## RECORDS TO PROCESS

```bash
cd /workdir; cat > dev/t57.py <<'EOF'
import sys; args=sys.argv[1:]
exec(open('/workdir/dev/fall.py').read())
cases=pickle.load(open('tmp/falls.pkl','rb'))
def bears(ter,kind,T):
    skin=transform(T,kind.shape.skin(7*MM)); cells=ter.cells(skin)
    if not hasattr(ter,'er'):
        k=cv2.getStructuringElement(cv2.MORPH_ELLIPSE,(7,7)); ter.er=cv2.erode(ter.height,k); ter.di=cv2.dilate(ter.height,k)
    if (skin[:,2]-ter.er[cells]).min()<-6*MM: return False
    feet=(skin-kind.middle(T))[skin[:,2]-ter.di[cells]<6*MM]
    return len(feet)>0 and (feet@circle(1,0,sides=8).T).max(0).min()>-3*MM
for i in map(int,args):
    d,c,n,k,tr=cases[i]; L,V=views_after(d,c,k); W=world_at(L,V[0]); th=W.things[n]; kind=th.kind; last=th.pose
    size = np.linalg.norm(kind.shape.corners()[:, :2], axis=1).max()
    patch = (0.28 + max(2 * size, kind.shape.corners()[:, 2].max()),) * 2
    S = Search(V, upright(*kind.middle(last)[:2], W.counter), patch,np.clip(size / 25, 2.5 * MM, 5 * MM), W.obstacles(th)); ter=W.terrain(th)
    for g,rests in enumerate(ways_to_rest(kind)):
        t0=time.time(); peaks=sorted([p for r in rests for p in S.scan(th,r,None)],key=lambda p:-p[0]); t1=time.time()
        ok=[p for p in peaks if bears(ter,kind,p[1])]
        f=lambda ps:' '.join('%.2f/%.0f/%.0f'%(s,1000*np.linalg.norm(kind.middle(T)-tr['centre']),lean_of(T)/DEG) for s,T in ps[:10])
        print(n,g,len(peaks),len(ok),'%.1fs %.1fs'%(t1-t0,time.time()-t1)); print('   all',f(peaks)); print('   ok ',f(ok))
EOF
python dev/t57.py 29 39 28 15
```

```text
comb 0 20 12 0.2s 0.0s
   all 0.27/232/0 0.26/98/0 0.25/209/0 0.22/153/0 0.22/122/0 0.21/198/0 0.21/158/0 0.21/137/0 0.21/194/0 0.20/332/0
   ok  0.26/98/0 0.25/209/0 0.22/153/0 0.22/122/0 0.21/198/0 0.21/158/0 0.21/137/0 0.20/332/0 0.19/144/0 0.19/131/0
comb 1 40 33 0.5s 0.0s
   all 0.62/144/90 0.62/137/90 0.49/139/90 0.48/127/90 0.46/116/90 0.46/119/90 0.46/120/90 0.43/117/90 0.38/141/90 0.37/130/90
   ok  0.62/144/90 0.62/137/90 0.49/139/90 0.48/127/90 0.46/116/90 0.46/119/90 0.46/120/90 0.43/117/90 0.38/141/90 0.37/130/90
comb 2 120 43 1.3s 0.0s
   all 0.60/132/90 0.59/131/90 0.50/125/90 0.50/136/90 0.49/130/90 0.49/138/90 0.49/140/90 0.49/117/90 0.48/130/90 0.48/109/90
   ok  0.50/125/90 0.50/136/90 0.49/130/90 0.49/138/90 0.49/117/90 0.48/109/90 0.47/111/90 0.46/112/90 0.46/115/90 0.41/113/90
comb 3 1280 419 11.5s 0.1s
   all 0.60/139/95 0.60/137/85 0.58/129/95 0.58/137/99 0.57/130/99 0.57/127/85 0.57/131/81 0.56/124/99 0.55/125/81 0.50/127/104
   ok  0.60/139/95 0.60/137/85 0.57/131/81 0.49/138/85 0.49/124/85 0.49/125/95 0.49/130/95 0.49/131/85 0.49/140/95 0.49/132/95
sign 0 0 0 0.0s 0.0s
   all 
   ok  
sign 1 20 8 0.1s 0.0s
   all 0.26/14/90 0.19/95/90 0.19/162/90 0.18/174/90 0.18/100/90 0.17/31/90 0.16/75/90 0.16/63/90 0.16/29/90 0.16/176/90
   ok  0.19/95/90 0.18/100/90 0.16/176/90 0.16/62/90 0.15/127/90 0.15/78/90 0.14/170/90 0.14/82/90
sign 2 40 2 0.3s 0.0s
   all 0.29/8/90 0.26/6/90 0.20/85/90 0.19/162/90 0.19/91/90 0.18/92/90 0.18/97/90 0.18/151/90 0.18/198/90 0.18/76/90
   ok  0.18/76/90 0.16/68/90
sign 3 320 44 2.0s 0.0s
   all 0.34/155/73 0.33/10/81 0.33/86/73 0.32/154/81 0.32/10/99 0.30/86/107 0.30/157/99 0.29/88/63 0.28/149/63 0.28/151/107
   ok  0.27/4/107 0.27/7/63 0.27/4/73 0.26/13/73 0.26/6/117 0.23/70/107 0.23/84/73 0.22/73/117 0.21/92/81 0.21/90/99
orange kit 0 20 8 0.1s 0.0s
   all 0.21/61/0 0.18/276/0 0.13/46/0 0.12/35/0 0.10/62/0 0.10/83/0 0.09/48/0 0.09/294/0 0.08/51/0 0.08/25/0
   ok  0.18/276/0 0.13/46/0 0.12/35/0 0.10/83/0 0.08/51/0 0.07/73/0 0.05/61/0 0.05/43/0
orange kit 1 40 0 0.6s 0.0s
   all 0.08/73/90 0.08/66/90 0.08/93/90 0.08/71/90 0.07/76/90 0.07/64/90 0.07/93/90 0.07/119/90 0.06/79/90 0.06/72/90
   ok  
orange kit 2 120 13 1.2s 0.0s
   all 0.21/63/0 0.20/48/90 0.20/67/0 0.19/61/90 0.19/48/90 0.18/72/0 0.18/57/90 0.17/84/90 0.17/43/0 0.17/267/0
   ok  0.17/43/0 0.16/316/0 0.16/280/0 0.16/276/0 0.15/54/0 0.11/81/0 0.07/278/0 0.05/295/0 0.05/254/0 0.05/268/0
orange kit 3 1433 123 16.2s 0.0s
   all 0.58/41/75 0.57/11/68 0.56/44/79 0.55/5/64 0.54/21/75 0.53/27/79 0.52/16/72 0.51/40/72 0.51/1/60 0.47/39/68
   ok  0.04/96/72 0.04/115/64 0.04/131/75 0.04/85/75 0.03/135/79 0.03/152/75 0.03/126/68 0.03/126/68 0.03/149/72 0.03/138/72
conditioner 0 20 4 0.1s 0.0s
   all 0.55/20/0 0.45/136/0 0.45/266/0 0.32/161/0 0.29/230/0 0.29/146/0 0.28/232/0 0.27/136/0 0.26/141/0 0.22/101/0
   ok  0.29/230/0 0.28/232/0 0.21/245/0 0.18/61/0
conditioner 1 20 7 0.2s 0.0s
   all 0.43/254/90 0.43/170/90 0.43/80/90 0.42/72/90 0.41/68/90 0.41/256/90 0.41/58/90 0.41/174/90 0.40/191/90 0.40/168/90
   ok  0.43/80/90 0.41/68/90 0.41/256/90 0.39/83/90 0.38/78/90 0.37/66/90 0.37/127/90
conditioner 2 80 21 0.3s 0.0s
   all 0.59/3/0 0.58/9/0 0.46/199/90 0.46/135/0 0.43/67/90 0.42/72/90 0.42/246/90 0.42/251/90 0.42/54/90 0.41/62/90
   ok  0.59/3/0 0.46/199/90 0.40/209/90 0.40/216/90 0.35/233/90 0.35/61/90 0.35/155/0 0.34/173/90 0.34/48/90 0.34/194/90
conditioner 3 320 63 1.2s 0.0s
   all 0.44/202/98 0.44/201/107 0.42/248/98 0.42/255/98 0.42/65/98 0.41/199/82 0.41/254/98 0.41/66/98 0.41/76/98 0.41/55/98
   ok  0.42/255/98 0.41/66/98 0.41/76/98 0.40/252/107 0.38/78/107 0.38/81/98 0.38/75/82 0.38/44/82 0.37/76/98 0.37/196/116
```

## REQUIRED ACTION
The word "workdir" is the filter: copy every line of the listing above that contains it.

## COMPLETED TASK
cd /workdir; cat > dev/t57.py <<'EOF'
exec(open('/workdir/dev/fall.py').read())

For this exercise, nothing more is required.